Bre Redana pun sebetulnya dalam tulisannya berusaha membandingkan. Kerja-kerja jurnalis media cetak dengan media online. Ia mengkritik ciri media online sebagai pengaruh dari masyarakat informasi yang serba cepat. Bre menilai, yang pertama mengabarkan belum tentu yang terbaik. Karena tak jarang para jurnalis hanya menyalin press release untuk kemudian lagsung diberitakan. Tujuan itu adalah supaya hadir menjadi yang pertama bagi pembaca. Maka penekanan verifikasi, verifikasi, dan verifikasi, sebagaimana dicetuskan Bill Kovach dalam bukunya Sembilan Elemen Jurnalisme seolah tidak dipedulikan sama sekali. Menjadi miris memang. Kemudian Bre juga mengkritisi perilaku jurnalisme yang makin tergantung dengan internet. Internet memang menyediakan semua data, tapi dia tidak akan pernah bisa menggantika proses pertemuan dan wawancara, demikian tulis Bre. Maka relasi antara masyarakat informasi dengan jurnalisme kita adalah : ia mencederai itu.

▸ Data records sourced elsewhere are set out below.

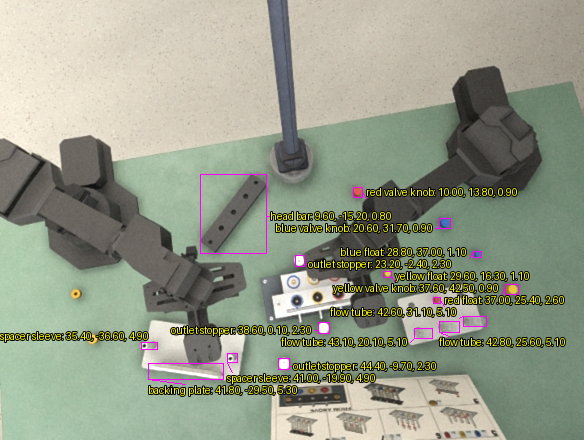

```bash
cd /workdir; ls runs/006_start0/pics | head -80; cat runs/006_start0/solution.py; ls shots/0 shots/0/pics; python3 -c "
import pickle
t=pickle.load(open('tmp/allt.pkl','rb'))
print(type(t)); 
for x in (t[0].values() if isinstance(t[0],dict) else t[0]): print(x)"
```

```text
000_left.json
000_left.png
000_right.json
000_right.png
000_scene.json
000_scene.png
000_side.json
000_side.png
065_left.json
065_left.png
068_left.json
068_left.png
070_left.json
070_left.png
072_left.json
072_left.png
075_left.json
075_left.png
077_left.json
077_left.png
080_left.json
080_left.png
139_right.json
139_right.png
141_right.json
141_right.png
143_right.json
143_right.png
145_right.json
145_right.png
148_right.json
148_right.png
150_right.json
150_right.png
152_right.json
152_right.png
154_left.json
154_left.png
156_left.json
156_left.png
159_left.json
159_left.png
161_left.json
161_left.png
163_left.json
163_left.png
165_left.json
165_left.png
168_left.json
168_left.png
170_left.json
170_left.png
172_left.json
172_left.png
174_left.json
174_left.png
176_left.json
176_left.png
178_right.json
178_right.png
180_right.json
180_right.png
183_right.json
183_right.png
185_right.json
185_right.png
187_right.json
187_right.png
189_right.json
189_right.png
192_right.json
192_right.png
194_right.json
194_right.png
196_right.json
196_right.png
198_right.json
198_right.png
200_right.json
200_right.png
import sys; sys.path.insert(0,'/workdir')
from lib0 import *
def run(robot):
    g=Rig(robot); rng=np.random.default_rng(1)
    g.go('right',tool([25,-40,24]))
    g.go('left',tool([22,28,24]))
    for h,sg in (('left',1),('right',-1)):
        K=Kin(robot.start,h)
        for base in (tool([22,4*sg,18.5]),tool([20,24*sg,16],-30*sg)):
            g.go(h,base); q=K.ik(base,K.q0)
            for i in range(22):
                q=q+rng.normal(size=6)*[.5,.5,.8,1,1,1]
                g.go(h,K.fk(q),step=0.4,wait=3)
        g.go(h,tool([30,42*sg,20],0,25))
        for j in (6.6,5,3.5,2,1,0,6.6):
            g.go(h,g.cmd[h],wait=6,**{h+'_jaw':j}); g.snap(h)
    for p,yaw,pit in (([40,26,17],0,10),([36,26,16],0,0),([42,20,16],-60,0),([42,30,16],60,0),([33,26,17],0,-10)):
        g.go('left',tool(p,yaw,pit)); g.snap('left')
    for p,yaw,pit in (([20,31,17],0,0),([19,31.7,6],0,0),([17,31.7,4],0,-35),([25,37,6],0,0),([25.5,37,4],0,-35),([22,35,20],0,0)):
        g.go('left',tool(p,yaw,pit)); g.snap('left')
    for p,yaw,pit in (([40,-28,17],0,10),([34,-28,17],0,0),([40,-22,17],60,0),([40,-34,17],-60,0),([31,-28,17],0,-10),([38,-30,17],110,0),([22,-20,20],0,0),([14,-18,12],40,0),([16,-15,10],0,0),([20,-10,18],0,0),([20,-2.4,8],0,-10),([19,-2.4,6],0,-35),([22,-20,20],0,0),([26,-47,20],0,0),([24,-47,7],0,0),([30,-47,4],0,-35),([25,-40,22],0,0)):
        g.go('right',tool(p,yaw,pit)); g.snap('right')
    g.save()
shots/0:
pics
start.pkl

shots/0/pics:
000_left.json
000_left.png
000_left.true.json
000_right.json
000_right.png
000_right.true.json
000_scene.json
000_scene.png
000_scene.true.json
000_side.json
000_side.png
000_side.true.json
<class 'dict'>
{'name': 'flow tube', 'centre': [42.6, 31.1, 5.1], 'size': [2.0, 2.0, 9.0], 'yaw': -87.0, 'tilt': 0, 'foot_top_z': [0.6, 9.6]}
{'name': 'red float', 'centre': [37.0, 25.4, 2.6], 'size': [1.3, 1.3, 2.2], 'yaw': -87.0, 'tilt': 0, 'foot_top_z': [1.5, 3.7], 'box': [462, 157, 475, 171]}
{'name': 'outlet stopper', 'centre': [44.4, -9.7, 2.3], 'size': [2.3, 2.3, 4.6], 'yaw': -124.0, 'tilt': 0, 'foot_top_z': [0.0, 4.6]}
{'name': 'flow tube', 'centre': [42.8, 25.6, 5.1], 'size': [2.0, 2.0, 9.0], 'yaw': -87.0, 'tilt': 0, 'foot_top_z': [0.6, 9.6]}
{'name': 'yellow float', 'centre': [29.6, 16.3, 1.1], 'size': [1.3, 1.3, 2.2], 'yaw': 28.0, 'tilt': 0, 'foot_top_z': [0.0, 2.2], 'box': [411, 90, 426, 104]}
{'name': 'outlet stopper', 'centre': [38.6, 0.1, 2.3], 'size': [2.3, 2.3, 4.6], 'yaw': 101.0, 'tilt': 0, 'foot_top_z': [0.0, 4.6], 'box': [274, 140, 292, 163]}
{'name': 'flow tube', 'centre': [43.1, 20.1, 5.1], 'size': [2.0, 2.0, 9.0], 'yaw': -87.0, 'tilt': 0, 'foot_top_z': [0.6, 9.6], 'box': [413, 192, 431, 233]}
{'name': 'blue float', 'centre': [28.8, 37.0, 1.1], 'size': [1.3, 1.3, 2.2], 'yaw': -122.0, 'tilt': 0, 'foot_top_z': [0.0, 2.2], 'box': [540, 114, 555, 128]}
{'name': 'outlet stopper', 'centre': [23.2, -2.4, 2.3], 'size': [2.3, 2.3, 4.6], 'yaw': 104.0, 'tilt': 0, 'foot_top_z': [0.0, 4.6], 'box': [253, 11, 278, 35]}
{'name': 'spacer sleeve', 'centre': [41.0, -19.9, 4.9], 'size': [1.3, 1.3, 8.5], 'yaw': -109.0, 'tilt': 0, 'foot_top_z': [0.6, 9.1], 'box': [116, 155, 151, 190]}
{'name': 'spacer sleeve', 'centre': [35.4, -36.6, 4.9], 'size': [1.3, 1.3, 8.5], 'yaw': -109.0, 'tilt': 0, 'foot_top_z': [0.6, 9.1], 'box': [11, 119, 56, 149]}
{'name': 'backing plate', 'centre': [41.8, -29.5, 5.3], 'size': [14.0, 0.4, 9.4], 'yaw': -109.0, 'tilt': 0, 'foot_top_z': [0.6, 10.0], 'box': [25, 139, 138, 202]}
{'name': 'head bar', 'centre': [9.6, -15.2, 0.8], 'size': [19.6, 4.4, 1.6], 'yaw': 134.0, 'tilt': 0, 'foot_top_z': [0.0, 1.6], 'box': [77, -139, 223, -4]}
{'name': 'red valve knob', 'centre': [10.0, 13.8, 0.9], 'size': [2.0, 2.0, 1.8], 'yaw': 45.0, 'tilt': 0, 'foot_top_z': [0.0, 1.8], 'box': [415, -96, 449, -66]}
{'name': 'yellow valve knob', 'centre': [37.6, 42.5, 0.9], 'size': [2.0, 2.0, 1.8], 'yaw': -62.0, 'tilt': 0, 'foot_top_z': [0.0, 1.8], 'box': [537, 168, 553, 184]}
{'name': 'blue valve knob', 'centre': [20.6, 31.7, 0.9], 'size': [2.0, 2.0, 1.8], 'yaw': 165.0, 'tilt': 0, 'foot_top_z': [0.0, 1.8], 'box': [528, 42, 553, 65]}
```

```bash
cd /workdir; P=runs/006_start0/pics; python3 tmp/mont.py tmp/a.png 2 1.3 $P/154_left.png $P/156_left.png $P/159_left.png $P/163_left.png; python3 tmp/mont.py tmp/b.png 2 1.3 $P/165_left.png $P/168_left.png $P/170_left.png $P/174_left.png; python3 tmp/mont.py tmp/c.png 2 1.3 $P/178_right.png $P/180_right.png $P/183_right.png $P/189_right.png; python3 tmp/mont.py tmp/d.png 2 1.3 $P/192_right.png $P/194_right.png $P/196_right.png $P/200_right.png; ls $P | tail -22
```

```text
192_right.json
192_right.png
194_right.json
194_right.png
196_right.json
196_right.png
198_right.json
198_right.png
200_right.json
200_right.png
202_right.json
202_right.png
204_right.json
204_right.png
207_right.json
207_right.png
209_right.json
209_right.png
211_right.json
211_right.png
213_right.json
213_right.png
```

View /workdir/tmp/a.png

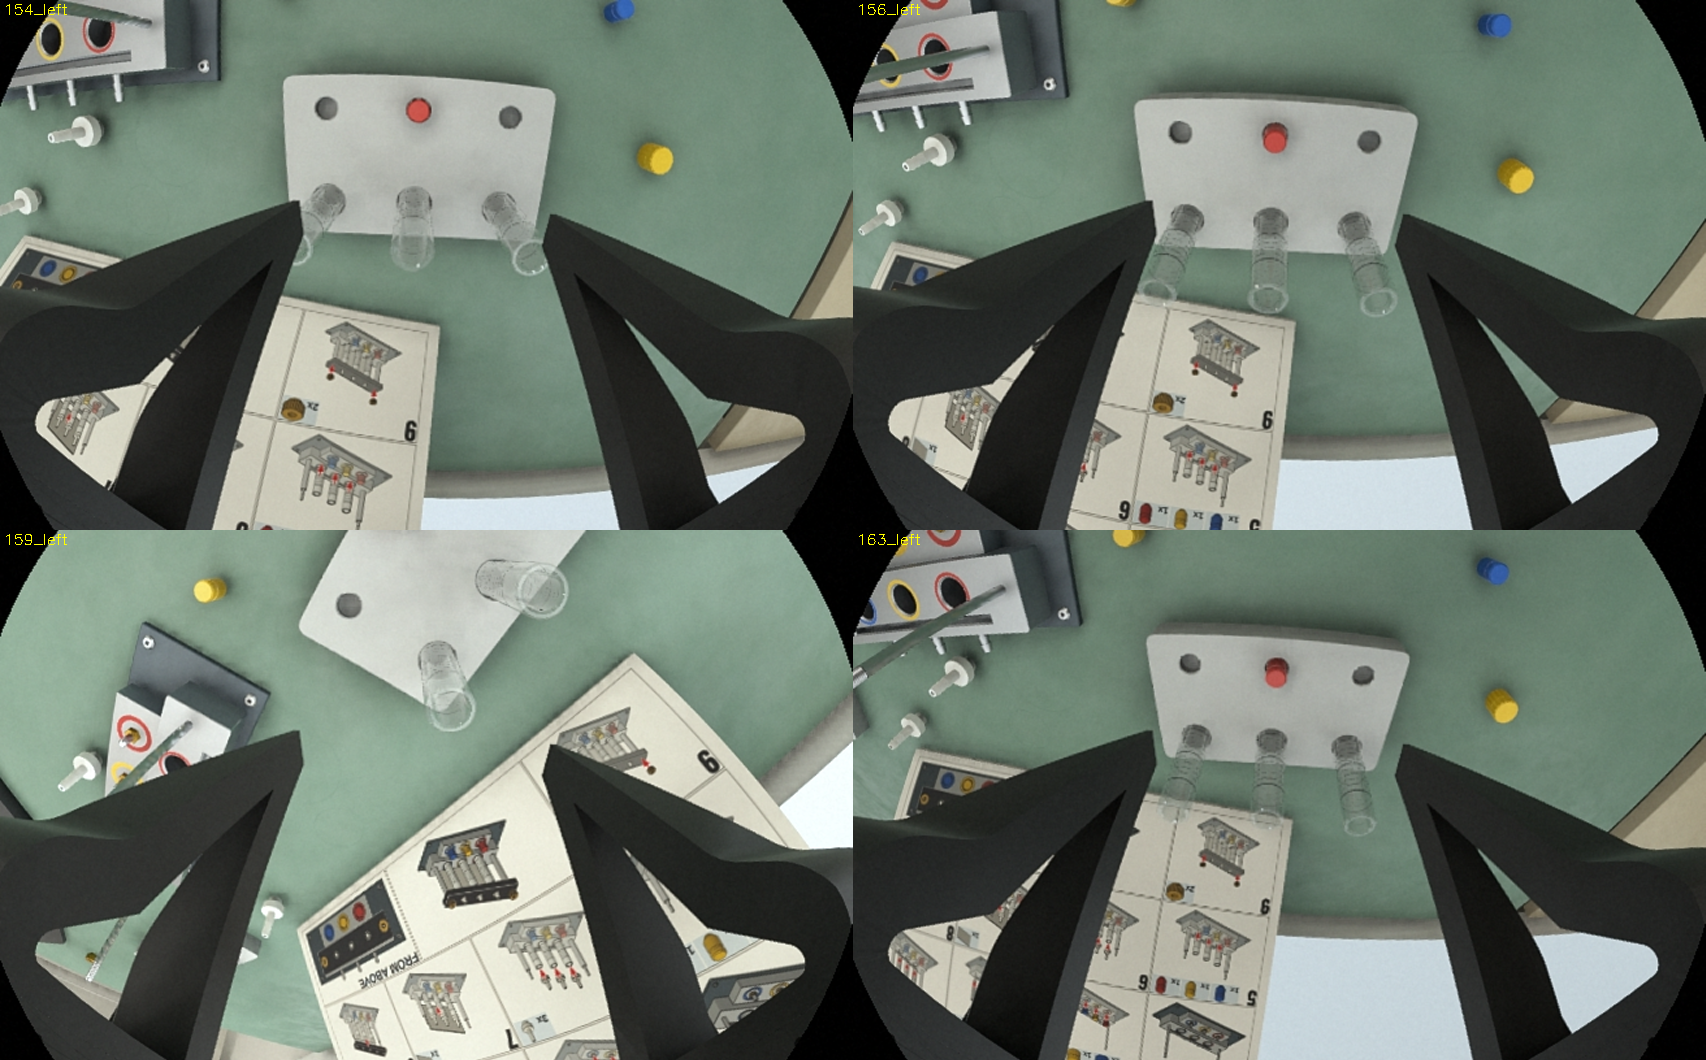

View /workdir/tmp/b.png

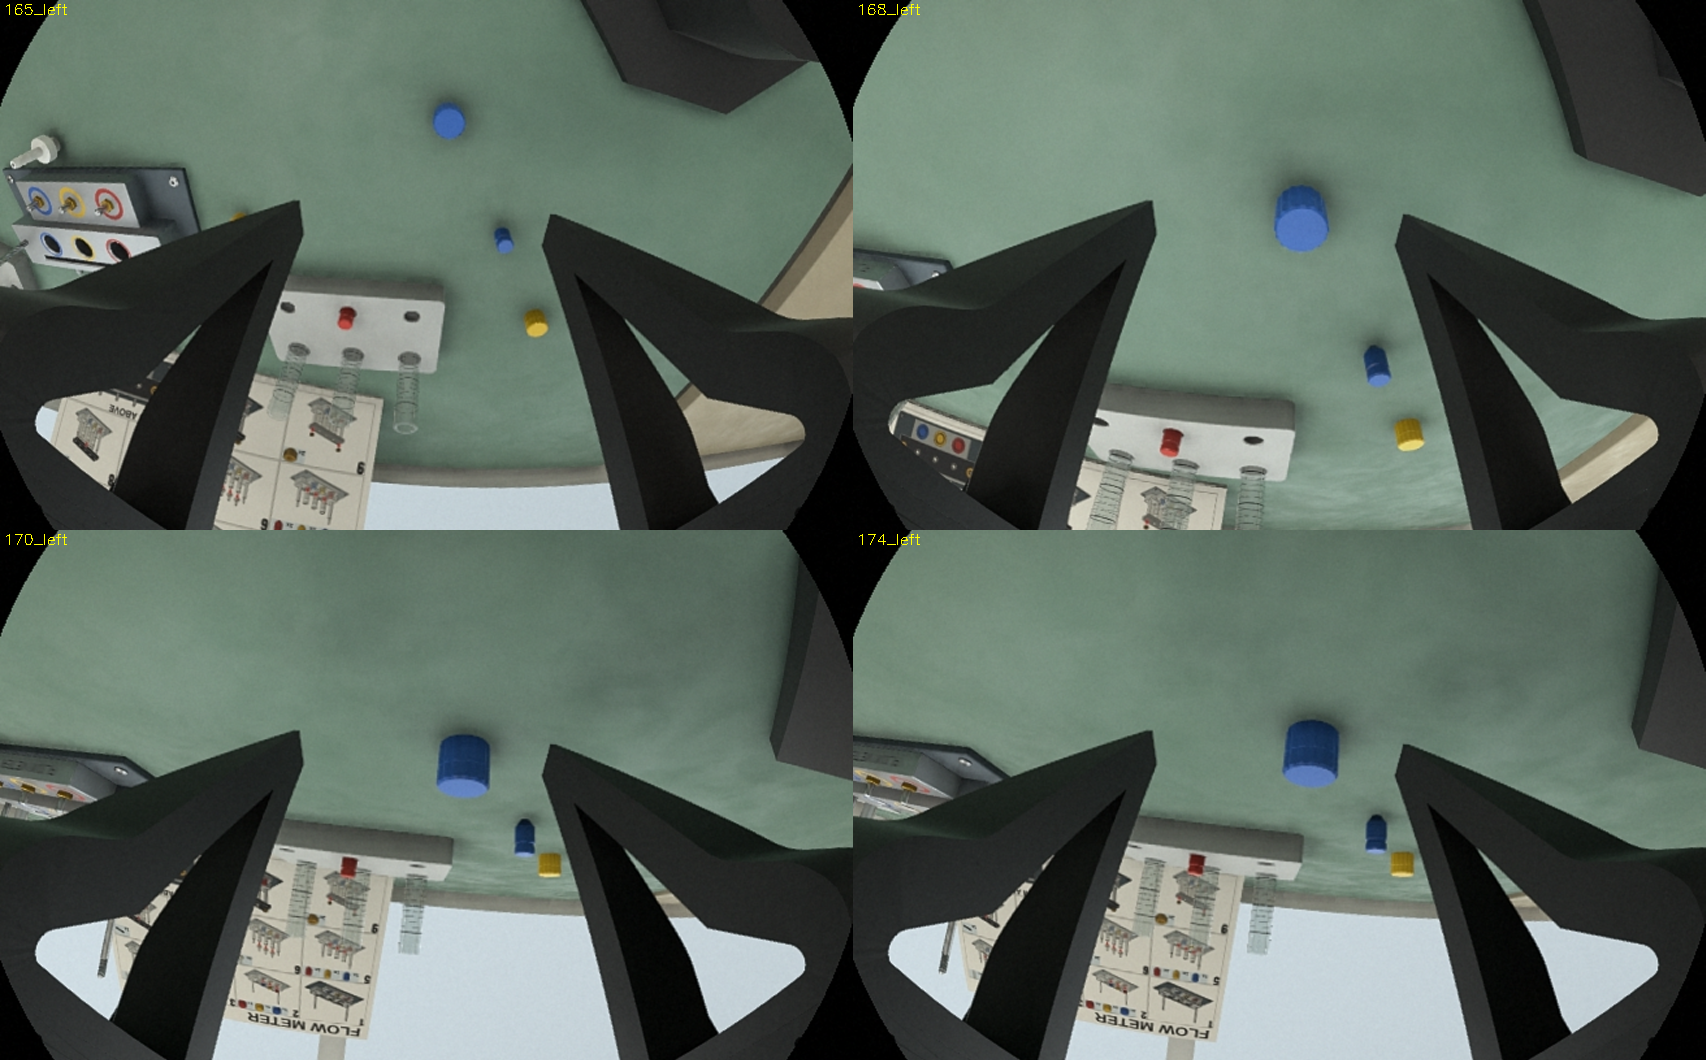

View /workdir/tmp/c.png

Karena pada akhirnya yang disebut Bre sebagai Senjakala adalah, runtuhnya semangat jurnalisme kita.

***

[1] Bre Redana. “Inilah Senjakala Kami…” Kompas. 28 Desember 2015.

[2] Igantius Haryanto. “Senjakala Koran dan Jurnalisme Kita” Kompas. 7 Januari2016.

[3] Lihat  http://www.rappler.com/indonesia/117757-senjakala-media-cetak-bre-redana

[4] Lihat  Bre Redana. “Inilah Senjakala Kami…” Kompas. 28 Desember 2015.

[5] Sugihandari. “Tantangan Surat Kabar di Tengah Puasaran Teknologi” Kompas,  22 April 2016.